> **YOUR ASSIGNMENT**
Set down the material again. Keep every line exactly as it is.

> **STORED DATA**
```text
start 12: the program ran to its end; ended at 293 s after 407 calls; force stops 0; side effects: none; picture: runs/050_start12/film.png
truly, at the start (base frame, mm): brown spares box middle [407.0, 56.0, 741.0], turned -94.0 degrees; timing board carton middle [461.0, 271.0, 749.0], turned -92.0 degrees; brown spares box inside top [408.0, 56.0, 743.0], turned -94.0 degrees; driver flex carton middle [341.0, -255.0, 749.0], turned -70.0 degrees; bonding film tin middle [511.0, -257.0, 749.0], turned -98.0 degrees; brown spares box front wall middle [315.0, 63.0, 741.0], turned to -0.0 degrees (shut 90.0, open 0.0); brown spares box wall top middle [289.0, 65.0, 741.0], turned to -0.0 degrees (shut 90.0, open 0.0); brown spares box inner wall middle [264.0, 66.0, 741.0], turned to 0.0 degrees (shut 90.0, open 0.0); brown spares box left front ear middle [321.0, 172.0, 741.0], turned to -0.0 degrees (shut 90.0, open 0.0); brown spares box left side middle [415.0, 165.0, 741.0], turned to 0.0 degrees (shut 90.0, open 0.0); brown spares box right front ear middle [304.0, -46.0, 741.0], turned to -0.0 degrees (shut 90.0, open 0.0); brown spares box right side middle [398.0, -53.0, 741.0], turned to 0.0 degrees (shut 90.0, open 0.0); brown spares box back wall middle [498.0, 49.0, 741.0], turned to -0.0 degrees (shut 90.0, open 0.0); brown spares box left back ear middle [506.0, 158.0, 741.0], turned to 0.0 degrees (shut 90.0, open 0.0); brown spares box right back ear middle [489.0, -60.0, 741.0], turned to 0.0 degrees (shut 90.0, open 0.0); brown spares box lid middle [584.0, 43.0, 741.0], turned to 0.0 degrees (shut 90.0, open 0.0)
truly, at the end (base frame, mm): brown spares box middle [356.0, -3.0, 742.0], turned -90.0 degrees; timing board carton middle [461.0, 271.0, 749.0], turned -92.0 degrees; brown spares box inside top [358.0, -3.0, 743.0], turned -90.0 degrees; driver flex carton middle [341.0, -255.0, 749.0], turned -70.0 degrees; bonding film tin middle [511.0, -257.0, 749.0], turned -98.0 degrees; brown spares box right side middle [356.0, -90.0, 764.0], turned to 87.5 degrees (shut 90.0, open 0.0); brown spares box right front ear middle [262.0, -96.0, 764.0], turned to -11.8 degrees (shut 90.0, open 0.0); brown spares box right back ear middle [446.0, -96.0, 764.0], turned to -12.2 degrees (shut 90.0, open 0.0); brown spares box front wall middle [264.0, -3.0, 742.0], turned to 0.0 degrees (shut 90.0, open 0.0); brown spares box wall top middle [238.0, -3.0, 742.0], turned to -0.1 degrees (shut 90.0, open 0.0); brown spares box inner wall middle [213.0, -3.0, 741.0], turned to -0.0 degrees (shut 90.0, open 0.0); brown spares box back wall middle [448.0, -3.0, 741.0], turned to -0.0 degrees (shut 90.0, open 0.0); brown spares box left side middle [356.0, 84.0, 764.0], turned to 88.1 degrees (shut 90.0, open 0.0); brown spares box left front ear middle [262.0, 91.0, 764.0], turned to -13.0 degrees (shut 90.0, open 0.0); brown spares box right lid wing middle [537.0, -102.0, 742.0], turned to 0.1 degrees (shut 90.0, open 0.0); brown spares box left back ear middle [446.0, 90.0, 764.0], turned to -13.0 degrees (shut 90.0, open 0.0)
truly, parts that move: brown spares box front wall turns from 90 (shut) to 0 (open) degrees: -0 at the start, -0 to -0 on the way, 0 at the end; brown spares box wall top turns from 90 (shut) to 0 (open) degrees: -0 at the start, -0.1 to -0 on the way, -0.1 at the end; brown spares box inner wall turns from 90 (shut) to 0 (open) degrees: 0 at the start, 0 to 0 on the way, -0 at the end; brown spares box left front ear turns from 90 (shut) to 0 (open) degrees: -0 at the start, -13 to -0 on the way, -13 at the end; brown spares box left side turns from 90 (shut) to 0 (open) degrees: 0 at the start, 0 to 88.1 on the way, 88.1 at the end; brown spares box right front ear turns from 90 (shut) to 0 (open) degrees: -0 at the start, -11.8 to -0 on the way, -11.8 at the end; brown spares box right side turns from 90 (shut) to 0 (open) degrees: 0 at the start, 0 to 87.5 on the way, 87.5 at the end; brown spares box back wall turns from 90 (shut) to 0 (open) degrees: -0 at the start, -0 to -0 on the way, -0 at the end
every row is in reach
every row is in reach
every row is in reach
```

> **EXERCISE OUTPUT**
```text
start 12: the program ran to its end; ended at 293 s after 407 calls; force stops 0; side effects: none; picture: runs/050_start12/film.png
truly, at the start (base frame, mm): brown spares box middle [407.0, 56.0, 741.0], turned -94.0 degrees; timing board carton middle [461.0, 271.0, 749.0], turned -92.0 degrees; brown spares box inside top [408.0, 56.0, 743.0], turned -94.0 degrees; driver flex carton middle [341.0, -255.0, 749.0], turned -70.0 degrees; bonding film tin middle [511.0, -257.0, 749.0], turned -98.0 degrees; brown spares box front wall middle [315.0, 63.0, 741.0], turned to -0.0 degrees (shut 90.0, open 0.0); brown spares box wall top middle [289.0, 65.0, 741.0], turned to -0.0 degrees (shut 90.0, open 0.0); brown spares box inner wall middle [264.0, 66.0, 741.0], turned to 0.0 degrees (shut 90.0, open 0.0); brown spares box left front ear middle [321.0, 172.0, 741.0], turned to -0.0 degrees (shut 90.0, open 0.0); brown spares box left side middle [415.0, 165.0, 741.0], turned to 0.0 degrees (shut 90.0, open 0.0); brown spares box right front ear middle [304.0, -46.0, 741.0], turned to -0.0 degrees (shut 90.0, open 0.0); brown spares box right side middle [398.0, -53.0, 741.0], turned to 0.0 degrees (shut 90.0, open 0.0); brown spares box back wall middle [498.0, 49.0, 741.0], turned to -0.0 degrees (shut 90.0, open 0.0); brown spares box left back ear middle [506.0, 158.0, 741.0], turned to 0.0 degrees (shut 90.0, open 0.0); brown spares box right back ear middle [489.0, -60.0, 741.0], turned to 0.0 degrees (shut 90.0, open 0.0); brown spares box lid middle [584.0, 43.0, 741.0], turned to 0.0 degrees (shut 90.0, open 0.0)
truly, at the end (base frame, mm): brown spares box middle [356.0, -3.0, 742.0], turned -90.0 degrees; timing board carton middle [461.0, 271.0, 749.0], turned -92.0 degrees; brown spares box inside top [358.0, -3.0, 743.0], turned -90.0 degrees; driver flex carton middle [341.0, -255.0, 749.0], turned -70.0 degrees; bonding film tin middle [511.0, -257.0, 749.0], turned -98.0 degrees; brown spares box right side middle [356.0, -90.0, 764.0], turned to 87.5 degrees (shut 90.0, open 0.0); brown spares box right front ear middle [262.0, -96.0, 764.0], turned to -11.8 degrees (shut 90.0, open 0.0); brown spares box right back ear middle [446.0, -96.0, 764.0], turned to -12.2 degrees (shut 90.0, open 0.0); brown spares box front wall middle [264.0, -3.0, 742.0], turned to 0.0 degrees (shut 90.0, open 0.0); brown spares box wall top middle [238.0, -3.0, 742.0], turned to -0.1 degrees (shut 90.0, open 0.0); brown spares box inner wall middle [213.0, -3.0, 741.0], turned to -0.0 degrees (shut 90.0, open 0.0); brown spares box back wall middle [448.0, -3.0, 741.0], turned to -0.0 degrees (shut 90.0, open 0.0); brown spares box left side middle [356.0, 84.0, 764.0], turned to 88.1 degrees (shut 90.0, open 0.0); brown spares box left front ear middle [262.0, 91.0, 764.0], turned to -13.0 degrees (shut 90.0, open 0.0); brown spares box right lid wing middle [537.0, -102.0, 742.0], turned to 0.1 degrees (shut 90.0, open 0.0); brown spares box left back ear middle [446.0, 90.0, 764.0], turned to -13.0 degrees (shut 90.0, open 0.0)
truly, parts that move: brown spares box front wall turns from 90 (shut) to 0 (open) degrees: -0 at the start, -0 to -0 on the way, 0 at the end; brown spares box wall top turns from 90 (shut) to 0 (open) degrees: -0 at the start, -0.1 to -0 on the way, -0.1 at the end; brown spares box inner wall turns from 90 (shut) to 0 (open) degrees: 0 at the start, 0 to 0 on the way, -0 at the end; brown spares box left front ear turns from 90 (shut) to 0 (open) degrees: -0 at the start, -13 to -0 on the way, -13 at the end; brown spares box left side turns from 90 (shut) to 0 (open) degrees: 0 at the start, 0 to 88.1 on the way, 88.1 at the end; brown spares box right front ear turns from 90 (shut) to 0 (open) degrees: -0 at the start, -11.8 to -0 on the way, -11.8 at the end; brown spares box right side turns from 90 (shut) to 0 (open) degrees: 0 at the start, 0 to 87.5 on the way, 87.5 at the end; brown spares box back wall turns from 90 (shut) to 0 (open) degrees: -0 at the start, -0 to -0 on the way, -0 at the end
every row is in reach
every row is in reach
every row is in reach
```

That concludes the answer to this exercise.